The reason is this: the life of the trees is in the green layer which we see on the surface of all green shoots, and which we can discover under the older bark of twigs, which has turned brown. Following the twig back from its tip, all of the leafy part is green. Behind it the smooth twig is no longer green, but a thumb nail easily strips off the layer of brown, and reveals the green under bark. Go a little further back, and gradually the outer bark thickens, and it is more difficult to get at the soft under layer. After a while, we shall need a knife to reach it, for old bark is hard and tough.
When the bark gets so thick that the sun cannot reach the green layer, the colour fades out. The living part of the trunk of the tree is the soft, juicy layer between the bark and wood. Through this portion of the tree the sap rises from the roots, and finally reaches the leaves. This sap needs to be changed before it can be useful to the tree as food.

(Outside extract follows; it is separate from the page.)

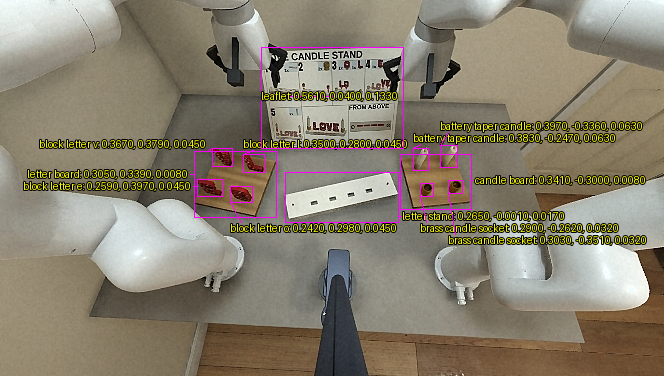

The leaves are the places where these changes take place. Through little doorways in the under sides of the leaf air passes in. With it goes carbonic acid gas, an important food element. The soft green leaf pulp, which is the green juice of a bruised leaf, has a wonderful work to do. It cannot do this work unless the sun is shining upon it. On a bright day every leaf is making starch, and sending it down through the twigs and branches as food. This starch is contained in the sugary sap that flows back constantly from the leaves to the farthest root tips. It is made in the leaves out of the sap brought up from the roots and the carbonic acid gas which the leaves absorb from the air.
As long as the leaves do their work, the tree is able to grow, and to blossom, and to ripen its seeds. When the leaves have done their work the summer has passed; the tree lets go the leaves, and rests without growing all winter.
It is not easy to explain the work of the leaves, nor even to understand the wonderful work accomplished there all through the summer. When we eat, our food must go into the stomach to be changed by the processes called digestion. It is hours before the digested food is poured into the blood and carried to all parts of the body. The tree takes its food from the air, and from the soil. Neither the dirty water that rises as sap to the leaves, nor the gas which enters the leaf doorways from the air, is useful as food to the growing tree until they have been combined and changed. The leaves are, then, in a sense, the stomachs of the trees, for in them the raw foods must be “digested” before they are ready to be poured into the life blood that flows down through all the live parts of the tree. Now they are fit to feed the growing cells, which are always hungry.
LEAVES OF ALL SHAPES AND SIZES
The leaf of the tree is its visiting card. We shall learn to know trees by their leaves, as easily as if the name were written across the face of the leaf. Some leaves have a single blade of green, and for this reason the botanist calls them simple leaves. This blade has a stem that unites it with the twig. A compound leaf is one whose stem bears more than one blade. These small blades are called leaflets. There are two types of compound leaves, one feather-like, having a main stem with leaflets arranged in two rows on opposite sides of this stem. Such a leaf is feather-like. The other type has a leaf stem with all the leaflets attached at one end. The horse chestnut is the best example of this type. The leaves spread from the end of the stalk somewhat as the fingers rise from the palm of your hand.
The biggest leaves with single blades to be found in our forests grow on trees of the magnolia family. The silver-lined leaves of the large-leaved cucumber tree are over a foot in length, sometimes two and one-half feet, down South. These great leaves are about one-fourth as wide as long, and at the base each one broadens and extends backward into two rounded ear-like lobes. This gives the tree the name, ear-leaved magnolia. The whole leaf flaps in the wind, like the ear of an elephant, and, of course, the wind lashes it into strings and soon robs it of its beauty.
The Northern cucumber tree is another magnolia whose leaves are tropical-looking. This is the hardiest of the magnolia family, and its heart-shaped leaves are six to ten inches long. They are not large for a magnolia of the South, but they look larger because they grow among the small-leaved trees of the Northern states.
The tulip tree has a large leaf of peculiar form. It is broad like a maple leaf at the base, but at the tip it is cut off square as if with a pair of shears, forming a right angle with its straight sides. Sometimes the leaf is notched, as if a V-shaped piece were cut out of the square tip. These leaves are long-stemmed, their blades polished, and they flutter on the twigs with the lightness of a poplar leaf. Once we have in mind the form of the leaf of the tulip tree, we shall never forget it, for it is different from all other leaves.